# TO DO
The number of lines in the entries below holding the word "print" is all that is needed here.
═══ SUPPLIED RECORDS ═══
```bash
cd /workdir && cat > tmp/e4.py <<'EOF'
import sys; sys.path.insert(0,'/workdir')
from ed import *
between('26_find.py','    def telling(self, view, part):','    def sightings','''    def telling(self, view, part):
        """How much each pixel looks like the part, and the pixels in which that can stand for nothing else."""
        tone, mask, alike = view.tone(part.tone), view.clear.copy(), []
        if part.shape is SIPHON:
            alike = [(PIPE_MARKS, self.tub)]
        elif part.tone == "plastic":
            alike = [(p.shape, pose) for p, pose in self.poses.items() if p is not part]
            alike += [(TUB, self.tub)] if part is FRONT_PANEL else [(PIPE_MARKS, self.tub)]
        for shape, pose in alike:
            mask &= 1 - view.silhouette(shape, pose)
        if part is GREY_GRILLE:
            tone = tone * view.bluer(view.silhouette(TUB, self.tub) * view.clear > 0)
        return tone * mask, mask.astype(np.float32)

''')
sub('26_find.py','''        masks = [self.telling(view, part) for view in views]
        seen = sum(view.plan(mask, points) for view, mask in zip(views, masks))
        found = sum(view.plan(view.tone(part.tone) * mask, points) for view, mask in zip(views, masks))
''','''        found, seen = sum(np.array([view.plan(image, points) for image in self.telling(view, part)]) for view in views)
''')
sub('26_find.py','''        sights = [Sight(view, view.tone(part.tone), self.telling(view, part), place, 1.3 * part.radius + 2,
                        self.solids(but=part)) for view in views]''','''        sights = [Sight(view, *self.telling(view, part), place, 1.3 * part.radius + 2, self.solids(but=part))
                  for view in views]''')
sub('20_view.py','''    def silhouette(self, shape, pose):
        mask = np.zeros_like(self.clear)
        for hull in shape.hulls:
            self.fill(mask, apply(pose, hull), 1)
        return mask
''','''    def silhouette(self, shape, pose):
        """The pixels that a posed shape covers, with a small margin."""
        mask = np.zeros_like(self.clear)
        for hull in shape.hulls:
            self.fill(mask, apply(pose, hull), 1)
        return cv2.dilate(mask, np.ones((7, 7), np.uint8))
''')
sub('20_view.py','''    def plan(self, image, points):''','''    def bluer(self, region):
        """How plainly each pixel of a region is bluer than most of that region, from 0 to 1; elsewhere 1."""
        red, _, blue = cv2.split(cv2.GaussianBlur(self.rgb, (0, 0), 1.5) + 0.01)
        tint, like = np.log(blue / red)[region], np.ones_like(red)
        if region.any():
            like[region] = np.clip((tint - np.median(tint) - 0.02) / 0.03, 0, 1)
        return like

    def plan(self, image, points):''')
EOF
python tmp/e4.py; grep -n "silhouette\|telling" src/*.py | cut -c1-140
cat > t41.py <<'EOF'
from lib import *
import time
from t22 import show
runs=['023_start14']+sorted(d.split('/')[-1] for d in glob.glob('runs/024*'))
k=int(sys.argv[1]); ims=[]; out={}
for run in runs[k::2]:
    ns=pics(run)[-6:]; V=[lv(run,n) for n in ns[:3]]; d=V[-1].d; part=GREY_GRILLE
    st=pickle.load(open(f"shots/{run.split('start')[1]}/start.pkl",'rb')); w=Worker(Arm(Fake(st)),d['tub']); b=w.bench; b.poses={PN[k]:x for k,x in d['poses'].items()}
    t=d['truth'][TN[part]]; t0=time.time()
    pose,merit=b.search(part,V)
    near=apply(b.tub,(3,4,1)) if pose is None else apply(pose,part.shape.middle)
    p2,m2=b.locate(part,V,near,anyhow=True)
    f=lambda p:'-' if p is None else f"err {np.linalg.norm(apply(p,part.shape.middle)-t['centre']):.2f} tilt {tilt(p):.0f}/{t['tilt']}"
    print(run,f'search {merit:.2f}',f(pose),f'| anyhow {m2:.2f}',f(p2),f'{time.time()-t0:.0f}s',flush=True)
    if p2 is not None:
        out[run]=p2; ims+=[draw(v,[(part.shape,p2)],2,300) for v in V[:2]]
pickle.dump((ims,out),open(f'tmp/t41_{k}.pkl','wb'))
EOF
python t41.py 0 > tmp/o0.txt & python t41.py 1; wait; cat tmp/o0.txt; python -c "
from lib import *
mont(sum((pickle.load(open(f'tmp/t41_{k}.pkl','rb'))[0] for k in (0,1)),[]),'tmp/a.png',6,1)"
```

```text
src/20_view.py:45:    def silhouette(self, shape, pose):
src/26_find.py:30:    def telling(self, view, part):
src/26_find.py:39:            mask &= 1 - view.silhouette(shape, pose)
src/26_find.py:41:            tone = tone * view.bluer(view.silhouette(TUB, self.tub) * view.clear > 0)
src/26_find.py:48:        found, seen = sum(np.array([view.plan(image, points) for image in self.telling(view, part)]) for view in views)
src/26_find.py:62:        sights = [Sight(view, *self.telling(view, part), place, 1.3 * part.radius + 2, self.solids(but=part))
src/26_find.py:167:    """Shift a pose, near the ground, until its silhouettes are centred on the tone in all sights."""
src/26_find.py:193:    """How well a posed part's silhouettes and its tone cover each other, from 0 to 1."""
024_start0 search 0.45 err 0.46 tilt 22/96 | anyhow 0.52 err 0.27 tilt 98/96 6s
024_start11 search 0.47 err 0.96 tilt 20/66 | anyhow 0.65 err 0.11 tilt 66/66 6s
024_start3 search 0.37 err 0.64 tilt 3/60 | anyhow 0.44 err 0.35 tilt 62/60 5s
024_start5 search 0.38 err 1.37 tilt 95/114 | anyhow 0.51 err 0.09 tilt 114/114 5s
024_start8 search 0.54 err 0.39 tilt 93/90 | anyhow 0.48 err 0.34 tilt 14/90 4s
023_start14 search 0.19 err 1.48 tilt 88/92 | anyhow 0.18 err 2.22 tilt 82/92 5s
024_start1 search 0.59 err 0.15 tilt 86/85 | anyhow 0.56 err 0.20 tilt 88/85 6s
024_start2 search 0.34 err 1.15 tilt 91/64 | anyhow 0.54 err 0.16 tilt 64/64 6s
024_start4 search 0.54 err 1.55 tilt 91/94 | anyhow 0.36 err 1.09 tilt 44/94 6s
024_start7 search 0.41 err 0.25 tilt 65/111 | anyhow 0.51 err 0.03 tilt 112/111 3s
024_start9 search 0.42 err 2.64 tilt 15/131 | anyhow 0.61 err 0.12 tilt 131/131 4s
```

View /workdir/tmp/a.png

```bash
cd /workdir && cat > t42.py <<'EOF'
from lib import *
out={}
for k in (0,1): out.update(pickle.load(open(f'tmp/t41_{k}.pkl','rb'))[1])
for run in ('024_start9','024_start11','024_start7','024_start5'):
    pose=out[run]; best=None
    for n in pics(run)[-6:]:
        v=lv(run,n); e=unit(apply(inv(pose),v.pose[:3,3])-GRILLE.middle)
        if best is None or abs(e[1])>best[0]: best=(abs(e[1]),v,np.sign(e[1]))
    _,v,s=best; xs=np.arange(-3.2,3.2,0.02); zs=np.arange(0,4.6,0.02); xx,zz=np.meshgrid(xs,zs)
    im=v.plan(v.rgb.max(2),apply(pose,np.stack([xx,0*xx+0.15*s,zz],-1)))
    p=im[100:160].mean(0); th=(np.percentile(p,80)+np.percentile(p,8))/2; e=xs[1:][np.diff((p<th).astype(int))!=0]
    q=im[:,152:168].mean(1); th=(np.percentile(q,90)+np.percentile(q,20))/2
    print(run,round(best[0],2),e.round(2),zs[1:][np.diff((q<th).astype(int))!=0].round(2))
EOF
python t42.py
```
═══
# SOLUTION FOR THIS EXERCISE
2